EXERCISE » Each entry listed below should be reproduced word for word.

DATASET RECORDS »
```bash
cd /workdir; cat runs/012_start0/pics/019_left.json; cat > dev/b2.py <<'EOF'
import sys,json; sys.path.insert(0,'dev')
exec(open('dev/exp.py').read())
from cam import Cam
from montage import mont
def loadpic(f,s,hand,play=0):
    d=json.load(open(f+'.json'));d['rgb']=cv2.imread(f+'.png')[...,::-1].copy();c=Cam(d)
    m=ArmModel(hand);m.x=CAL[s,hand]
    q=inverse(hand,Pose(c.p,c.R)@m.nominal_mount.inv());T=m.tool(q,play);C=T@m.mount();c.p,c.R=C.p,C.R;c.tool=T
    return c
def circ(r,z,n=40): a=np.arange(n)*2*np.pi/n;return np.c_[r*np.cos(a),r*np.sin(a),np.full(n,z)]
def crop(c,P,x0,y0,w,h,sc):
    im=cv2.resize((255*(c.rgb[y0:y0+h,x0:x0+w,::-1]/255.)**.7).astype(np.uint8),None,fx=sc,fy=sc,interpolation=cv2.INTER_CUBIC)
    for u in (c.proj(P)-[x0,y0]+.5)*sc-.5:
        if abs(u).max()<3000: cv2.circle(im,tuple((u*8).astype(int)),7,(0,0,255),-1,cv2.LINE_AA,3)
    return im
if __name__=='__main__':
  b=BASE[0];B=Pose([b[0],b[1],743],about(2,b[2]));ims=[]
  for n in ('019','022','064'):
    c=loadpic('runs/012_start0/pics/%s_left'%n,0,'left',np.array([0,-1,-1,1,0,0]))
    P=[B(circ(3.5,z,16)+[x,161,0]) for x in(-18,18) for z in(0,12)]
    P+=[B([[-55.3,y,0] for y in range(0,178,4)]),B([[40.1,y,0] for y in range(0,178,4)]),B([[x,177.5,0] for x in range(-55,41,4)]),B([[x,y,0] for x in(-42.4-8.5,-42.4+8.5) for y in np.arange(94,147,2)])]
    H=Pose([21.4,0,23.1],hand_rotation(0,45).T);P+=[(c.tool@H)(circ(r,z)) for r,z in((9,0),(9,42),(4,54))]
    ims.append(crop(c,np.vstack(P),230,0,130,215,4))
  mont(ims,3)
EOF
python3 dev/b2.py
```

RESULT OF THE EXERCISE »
```bash
cd /workdir; cat runs/012_start0/pics/019_left.json; cat > dev/b2.py <<'EOF'
import sys,json; sys.path.insert(0,'dev')
exec(open('dev/exp.py').read())
from cam import Cam
from montage import mont
def loadpic(f,s,hand,play=0):
    d=json.load(open(f+'.json'));d['rgb']=cv2.imread(f+'.png')[...,::-1].copy();c=Cam(d)
    m=ArmModel(hand);m.x=CAL[s,hand]
    q=inverse(hand,Pose(c.p,c.R)@m.nominal_mount.inv());T=m.tool(q,play);C=T@m.mount();c.p,c.R=C.p,C.R;c.tool=T
    return c
def circ(r,z,n=40): a=np.arange(n)*2*np.pi/n;return np.c_[r*np.cos(a),r*np.sin(a),np.full(n,z)]
def crop(c,P,x0,y0,w,h,sc):
    im=cv2.resize((255*(c.rgb[y0:y0+h,x0:x0+w,::-1]/255.)**.7).astype(np.uint8),None,fx=sc,fy=sc,interpolation=cv2.INTER_CUBIC)
    for u in (c.proj(P)-[x0,y0]+.5)*sc-.5:
        if abs(u).max()<3000: cv2.circle(im,tuple((u*8).astype(int)),7,(0,0,255),-1,cv2.LINE_AA,3)
    return im
if __name__=='__main__':
  b=BASE[0];B=Pose([b[0],b[1],743],about(2,b[2]));ims=[]
  for n in ('019','022','064'):
    c=loadpic('runs/012_start0/pics/%s_left'%n,0,'left',np.array([0,-1,-1,1,0,0]))
    P=[B(circ(3.5,z,16)+[x,161,0]) for x in(-18,18) for z in(0,12)]
    P+=[B([[-55.3,y,0] for y in range(0,178,4)]),B([[40.1,y,0] for y in range(0,178,4)]),B([[x,177.5,0] for x in range(-55,41,4)]),B([[x,y,0] for x in(-42.4-8.5,-42.4+8.5) for y in np.arange(94,147,2)])]
    H=Pose([21.4,0,23.1],hand_rotation(0,45).T);P+=[(c.tool@H)(circ(r,z)) for r,z in((9,0),(9,42),(4,54))]
    ims.append(crop(c,np.vstack(P),230,0,130,215,4))
  mont(ims,3)
EOF
python3 dev/b2.py
```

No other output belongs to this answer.